DOCOMOMO Louisiana participated as a consulting party in several FEMA-sponsored Section 106 consultations, hoping to preserve threatened modern architecture and in doing so benefit Lousiana’s recovery. However the process has failed in New Orleans. None of the modern structures are being saved. For example, in 2009 FEMA determined the Carver auditorium and cafeteria buildings were eligible for the National Register of Historic Places. DOCOMOMO Louisiana advocated for the auditorium structure to be retained as part of a new campus plan and suggested that it be adaptively reused as an open air pavilion. However, the City of New Orleans issued a demolition permit on November 1, 2010. Demolition is active and expected to be complete by the time this article is published. DOCOMOMO Louisiana has filed objections with FEMA and withdrawn from further participation in Section 106 consultations. Not only has the process failed to live up to the spirit of the National Historic Preservation Act, it has absorbed this organization’s energies and dictated a hyper active advocacy agenda with no positive results.

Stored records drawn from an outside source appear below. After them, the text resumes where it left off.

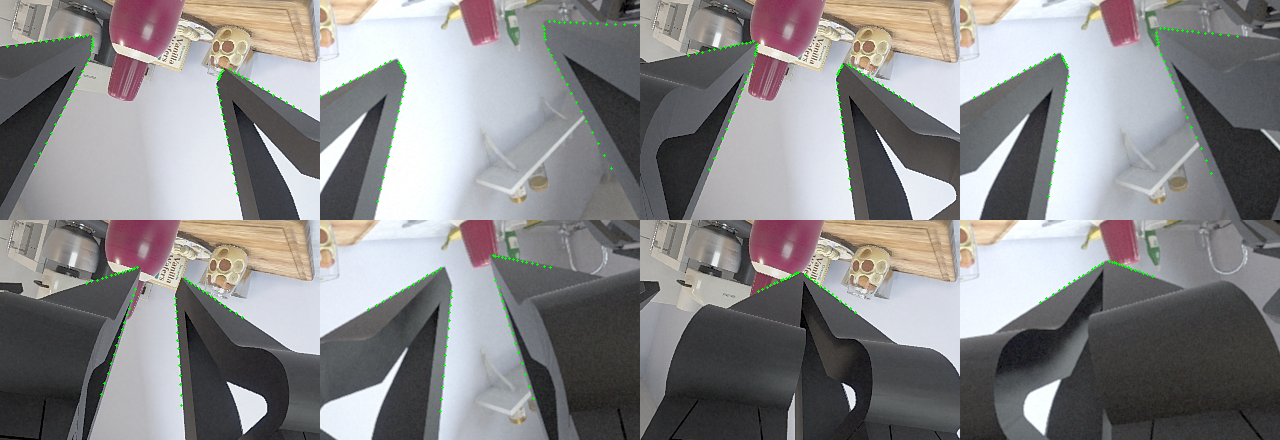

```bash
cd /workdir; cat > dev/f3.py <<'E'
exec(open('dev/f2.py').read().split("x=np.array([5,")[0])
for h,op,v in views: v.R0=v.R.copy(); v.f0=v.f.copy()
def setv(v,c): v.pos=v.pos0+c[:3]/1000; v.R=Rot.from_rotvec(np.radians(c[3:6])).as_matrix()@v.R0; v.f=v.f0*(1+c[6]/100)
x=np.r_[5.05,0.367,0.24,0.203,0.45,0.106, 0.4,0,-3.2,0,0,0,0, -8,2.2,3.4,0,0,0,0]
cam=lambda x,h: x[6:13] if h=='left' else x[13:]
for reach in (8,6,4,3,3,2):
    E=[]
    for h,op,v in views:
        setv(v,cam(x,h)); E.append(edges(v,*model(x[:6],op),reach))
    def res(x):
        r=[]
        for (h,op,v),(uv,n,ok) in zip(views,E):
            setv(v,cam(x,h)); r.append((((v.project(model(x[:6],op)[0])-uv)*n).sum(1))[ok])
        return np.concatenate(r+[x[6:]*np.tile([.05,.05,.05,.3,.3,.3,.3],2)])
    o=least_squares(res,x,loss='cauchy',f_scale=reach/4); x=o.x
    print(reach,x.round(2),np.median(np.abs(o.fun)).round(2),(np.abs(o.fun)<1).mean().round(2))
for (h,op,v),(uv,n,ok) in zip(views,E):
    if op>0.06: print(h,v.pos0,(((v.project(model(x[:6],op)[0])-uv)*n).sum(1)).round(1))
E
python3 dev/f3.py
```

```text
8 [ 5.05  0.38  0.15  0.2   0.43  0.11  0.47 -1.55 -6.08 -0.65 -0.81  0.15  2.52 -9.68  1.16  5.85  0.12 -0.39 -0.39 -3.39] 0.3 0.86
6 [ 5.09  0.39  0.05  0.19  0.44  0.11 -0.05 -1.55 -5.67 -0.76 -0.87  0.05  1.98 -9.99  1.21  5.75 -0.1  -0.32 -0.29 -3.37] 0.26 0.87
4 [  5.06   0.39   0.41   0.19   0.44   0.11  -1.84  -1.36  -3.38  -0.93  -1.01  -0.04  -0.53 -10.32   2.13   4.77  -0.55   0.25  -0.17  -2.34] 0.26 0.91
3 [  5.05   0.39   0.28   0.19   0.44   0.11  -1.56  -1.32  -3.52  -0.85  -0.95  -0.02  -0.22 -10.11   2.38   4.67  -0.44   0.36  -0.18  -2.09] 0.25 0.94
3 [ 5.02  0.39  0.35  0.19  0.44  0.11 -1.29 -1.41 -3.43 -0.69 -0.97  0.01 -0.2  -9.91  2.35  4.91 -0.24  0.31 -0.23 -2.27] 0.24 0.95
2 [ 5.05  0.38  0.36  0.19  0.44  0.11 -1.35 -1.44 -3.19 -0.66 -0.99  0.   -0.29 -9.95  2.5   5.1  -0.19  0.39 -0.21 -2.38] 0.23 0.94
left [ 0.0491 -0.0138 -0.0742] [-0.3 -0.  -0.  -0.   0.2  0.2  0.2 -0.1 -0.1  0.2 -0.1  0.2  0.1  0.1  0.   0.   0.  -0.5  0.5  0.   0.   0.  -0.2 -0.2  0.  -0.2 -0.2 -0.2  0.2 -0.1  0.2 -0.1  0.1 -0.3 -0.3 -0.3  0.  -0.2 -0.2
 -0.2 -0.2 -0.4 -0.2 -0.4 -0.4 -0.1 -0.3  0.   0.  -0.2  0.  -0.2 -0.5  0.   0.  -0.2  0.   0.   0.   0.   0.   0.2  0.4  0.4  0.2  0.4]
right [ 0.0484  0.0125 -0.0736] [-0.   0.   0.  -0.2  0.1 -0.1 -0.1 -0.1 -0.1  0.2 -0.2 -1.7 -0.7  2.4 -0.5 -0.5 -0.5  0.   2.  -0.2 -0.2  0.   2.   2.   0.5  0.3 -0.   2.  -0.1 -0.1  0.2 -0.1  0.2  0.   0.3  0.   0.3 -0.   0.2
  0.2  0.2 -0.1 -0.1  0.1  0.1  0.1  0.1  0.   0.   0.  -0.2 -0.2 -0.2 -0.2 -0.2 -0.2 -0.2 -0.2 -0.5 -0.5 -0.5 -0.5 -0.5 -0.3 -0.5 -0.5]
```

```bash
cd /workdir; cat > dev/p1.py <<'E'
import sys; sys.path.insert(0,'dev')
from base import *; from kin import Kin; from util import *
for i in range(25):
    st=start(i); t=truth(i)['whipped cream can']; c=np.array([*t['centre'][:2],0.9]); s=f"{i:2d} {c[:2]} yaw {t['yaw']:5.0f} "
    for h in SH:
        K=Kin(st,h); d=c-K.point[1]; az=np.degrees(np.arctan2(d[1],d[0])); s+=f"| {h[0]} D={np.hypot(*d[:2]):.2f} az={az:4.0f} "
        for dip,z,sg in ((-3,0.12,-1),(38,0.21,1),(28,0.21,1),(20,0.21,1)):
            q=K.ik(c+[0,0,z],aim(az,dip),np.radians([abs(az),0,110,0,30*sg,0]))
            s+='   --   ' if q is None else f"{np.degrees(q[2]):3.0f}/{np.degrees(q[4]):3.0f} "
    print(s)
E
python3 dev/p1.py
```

This must change.
Learning from New Orleans
Currently, DOCOMOMO Louisiana is investigating alternative approaches to advocacy by identifying opportunities to educate the public and celebrate or modern heritage. The first step is to focus on a widespread effort to educate the public about modernism in our midst, its significance in the landscape, and the inherent sustainability of its adaptive reuse. This can be accomplished by meeting with neighborhood groups, hosting architectural tours and also by sponsoring a city-wide campaign to landmark our beloved but recently endangered Louisiana Superdome (1975, Curtis and Davis).
Engaging with real estate developers may also provide better opportunities for conservation, by identifying vacant modern buildings and discussing both their historic significance and tax credits available for renovation. Reinvesting in a weathered and awkwardly adapted but structurally innovative modernist building has the potential to renew the futuristic spirit of the recent past and even be emblematic of the city’s recovery. DOCOMOMO Louisiana will continue to work towards the documentation and conservation of our region’s sites, buildings and neighborhoods of the modernist movement. We sincerely hope to be left with more than just documentation.
About DOCOMOMO Louisiana
DOCOMOMO Louisiana is a regional chapter of an international committee dedicated to the documentation and conservation of the buildings, sites and neighborhoods of the modern movement. In accordance with DOCOMOMO-US, the Louisiana chapter advocates the documentation and conservation of the City of New Orleans, State of Louisiana and the Gulf South region’s manifestations of the Modern movement.